Not every film will meet its filmmaker’s intent. Some will have one or two elements that don’t work – like the acting or the screenplay. Others will be wholesale misfires. Even in the worst-case scenario, as a viewer, you want to believe that the filmmaker set out to tell at least a somewhat interesting story, and something just went wrong along the way. Unfortunate but not indefensible.
Switch Up pushes that basic level of audience goodwill to its shattering point.
The ostensible romantic comedy, which world premieres at the SXSW Festival, follows the obnoxious but popular local television host Ricardo de la Cruz (Cristián de la Fuente) on his improbable and condescending journey of self-discovery. Facing flagging ratings, Ricardo travels to Texas to profile a local soup kitchen run by Cassie Harris (Julieth Restrepo) and her friends. While on location, Ricardo is accused of running a Ponzi scheme and has his assets frozen by the FBI. He ends up living on the streets, relying on Cassie’s kindness to get back on his feet. His time amongst the unhoused and poor community in South Texas changes Ricardo’s outlook on life and opens him up to a new, meaningful romance.
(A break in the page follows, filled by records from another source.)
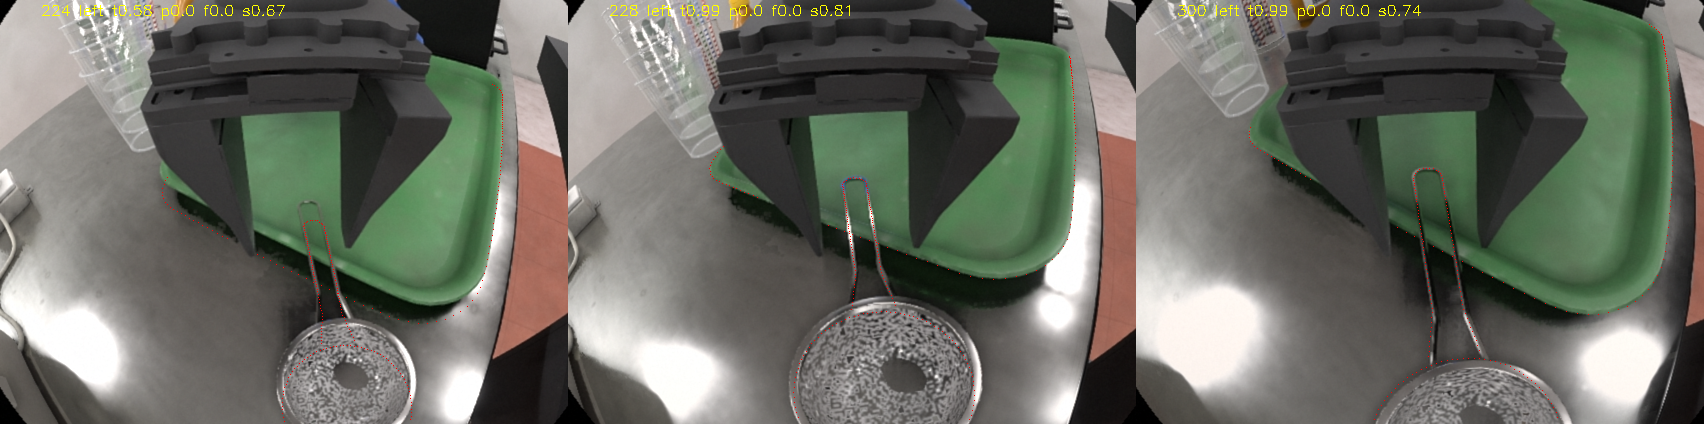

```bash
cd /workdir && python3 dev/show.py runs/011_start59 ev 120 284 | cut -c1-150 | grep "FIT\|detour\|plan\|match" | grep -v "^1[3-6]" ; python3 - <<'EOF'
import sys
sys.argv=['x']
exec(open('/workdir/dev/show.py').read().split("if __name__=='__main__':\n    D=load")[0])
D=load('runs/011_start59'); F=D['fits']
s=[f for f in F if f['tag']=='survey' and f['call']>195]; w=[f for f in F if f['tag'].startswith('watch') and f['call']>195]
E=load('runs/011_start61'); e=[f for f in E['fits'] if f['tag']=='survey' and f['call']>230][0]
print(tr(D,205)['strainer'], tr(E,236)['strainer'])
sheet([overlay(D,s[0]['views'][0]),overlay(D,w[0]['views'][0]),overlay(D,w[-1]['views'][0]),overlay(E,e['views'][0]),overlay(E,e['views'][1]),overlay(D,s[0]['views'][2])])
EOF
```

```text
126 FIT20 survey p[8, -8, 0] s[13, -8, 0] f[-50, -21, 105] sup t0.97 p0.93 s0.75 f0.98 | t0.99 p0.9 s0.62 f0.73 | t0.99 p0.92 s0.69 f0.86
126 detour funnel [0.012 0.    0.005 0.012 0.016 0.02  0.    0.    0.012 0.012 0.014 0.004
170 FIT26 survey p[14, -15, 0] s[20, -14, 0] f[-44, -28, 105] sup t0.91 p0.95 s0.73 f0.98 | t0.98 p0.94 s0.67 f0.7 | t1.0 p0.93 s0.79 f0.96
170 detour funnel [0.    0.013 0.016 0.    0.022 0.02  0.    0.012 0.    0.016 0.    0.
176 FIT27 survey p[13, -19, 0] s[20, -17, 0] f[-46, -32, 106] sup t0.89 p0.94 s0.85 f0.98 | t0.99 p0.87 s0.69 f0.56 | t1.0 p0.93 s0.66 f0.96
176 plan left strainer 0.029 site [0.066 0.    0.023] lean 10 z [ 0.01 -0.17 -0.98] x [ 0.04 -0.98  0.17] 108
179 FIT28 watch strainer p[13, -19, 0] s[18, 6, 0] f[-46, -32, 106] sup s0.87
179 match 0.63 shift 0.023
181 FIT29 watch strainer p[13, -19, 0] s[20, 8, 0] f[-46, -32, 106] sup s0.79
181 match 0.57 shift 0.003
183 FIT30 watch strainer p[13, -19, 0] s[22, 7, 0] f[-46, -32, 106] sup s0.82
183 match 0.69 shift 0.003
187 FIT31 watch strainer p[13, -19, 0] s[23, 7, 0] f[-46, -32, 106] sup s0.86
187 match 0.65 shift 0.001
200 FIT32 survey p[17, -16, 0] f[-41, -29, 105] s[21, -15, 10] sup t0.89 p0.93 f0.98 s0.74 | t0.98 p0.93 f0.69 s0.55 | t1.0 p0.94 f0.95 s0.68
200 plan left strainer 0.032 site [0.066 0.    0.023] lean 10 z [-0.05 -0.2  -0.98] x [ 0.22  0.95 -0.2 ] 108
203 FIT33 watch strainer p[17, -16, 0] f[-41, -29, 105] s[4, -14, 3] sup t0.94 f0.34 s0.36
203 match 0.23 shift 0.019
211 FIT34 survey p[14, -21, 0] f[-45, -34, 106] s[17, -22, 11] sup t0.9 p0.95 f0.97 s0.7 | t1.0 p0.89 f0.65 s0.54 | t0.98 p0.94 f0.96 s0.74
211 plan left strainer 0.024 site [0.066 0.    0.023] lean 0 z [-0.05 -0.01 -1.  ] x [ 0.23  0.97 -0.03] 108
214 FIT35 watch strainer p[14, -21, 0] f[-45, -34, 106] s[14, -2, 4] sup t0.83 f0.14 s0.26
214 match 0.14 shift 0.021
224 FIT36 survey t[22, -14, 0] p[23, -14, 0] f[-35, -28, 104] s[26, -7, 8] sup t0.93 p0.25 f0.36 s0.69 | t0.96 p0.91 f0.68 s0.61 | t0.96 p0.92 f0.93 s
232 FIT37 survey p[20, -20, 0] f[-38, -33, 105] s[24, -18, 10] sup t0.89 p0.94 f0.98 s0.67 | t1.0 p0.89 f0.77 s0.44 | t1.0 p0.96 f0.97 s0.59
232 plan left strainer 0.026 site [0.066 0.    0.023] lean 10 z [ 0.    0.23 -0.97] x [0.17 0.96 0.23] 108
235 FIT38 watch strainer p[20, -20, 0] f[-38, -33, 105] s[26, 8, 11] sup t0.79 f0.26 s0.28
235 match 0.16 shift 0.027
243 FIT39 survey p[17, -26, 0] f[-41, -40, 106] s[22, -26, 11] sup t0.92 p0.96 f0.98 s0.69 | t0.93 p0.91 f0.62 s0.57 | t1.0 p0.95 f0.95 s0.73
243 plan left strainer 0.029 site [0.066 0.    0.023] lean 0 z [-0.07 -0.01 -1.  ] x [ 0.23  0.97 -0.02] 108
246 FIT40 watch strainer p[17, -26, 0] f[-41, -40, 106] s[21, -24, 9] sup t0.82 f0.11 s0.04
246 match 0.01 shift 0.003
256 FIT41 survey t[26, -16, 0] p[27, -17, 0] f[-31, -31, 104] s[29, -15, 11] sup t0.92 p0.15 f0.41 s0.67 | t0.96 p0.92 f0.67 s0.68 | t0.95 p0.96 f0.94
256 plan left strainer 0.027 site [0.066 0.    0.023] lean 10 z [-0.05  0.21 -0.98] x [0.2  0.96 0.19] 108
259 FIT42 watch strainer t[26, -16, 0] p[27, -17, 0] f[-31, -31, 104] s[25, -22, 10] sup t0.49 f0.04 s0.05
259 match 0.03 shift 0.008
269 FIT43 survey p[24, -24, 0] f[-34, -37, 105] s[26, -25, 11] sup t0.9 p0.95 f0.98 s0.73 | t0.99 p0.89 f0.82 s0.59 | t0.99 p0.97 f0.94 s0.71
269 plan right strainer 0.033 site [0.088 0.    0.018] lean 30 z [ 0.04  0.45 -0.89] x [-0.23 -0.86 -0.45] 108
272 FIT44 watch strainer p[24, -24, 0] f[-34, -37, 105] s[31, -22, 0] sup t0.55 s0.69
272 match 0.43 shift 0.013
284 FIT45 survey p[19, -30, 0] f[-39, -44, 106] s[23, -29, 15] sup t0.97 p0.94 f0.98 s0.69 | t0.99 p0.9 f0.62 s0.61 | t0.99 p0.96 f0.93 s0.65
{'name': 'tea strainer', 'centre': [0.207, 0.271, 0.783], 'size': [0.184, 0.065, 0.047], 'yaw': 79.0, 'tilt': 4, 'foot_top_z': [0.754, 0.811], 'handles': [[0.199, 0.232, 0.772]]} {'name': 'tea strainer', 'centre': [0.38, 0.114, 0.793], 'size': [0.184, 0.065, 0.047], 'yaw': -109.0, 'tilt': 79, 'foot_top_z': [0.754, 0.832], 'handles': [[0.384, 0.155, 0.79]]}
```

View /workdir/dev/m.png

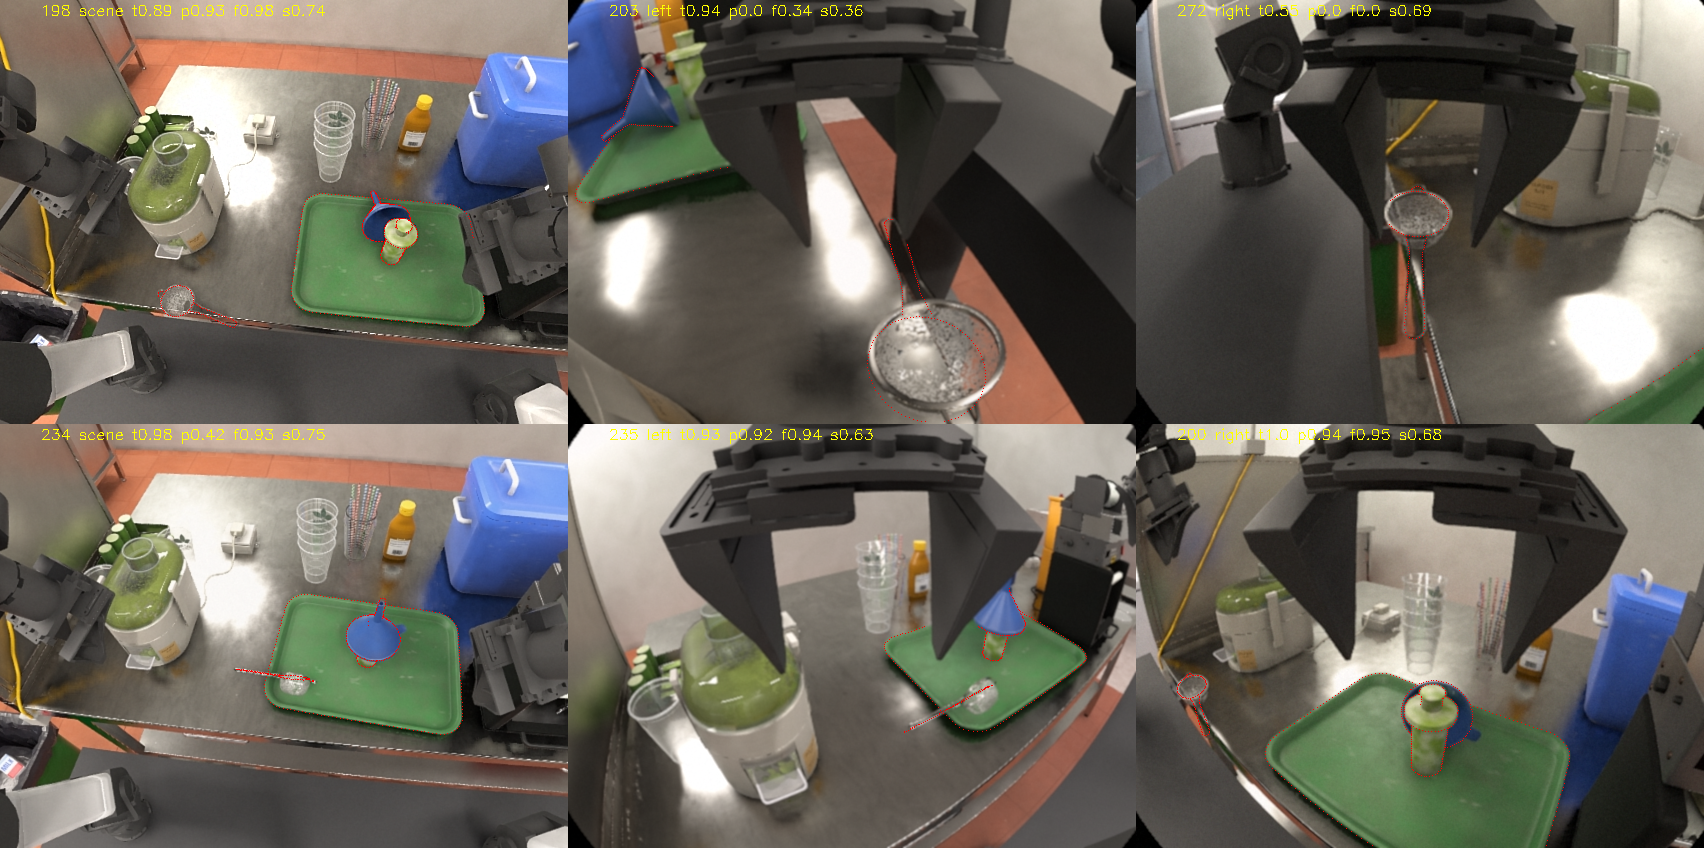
You can probably imagine what Switch Up looks like from the synopsis, and you would be right. The film carries the discomfiting gloss of a Hallmark film: sterile, sharp, and noticeably inexpensive. The critical difference between those films and this one is what lies beneath the flat look. As calculated and templated as they are, Hallmark films and their ilk possess an earnestness that may not be groundbreaking but feels genuine and, most importantly to its legion of fans, well-earned. Switch Up certainly aspires to it, deploying every narrative and visual trick in the book to tug at its audience’s heartstrings, everything from tragic flashbacks to tearful confessions.
There are few genuine or well-earned moments in Switch Up. Its story beats are bizarre and stupid at best, defying even the flimsiest film logic. It asks us to believe that a doctored photo is enough evidence to secure an FBI indictment that would leave Ricardo immediately destitute and that he would have no resources to fight said charges. The film plays fast and loose with time, suggesting that Ricardo is stuck in Texas for either days or weeks, depending on any given montage. The most asinine plot point is Ricardo’s producer, Marie, discovering the set-up early on but getting kidnapped by Ricardo’s nemesis, who claims she checked herself into rehab. At times, the film seems aware of its farcical nature, but the lack of actual laughs and the pervasive foolishness weakens its attempts at self-effacement. The tonal whiplash from toothless comedy to supposedly heartfelt love story cannot be overstated.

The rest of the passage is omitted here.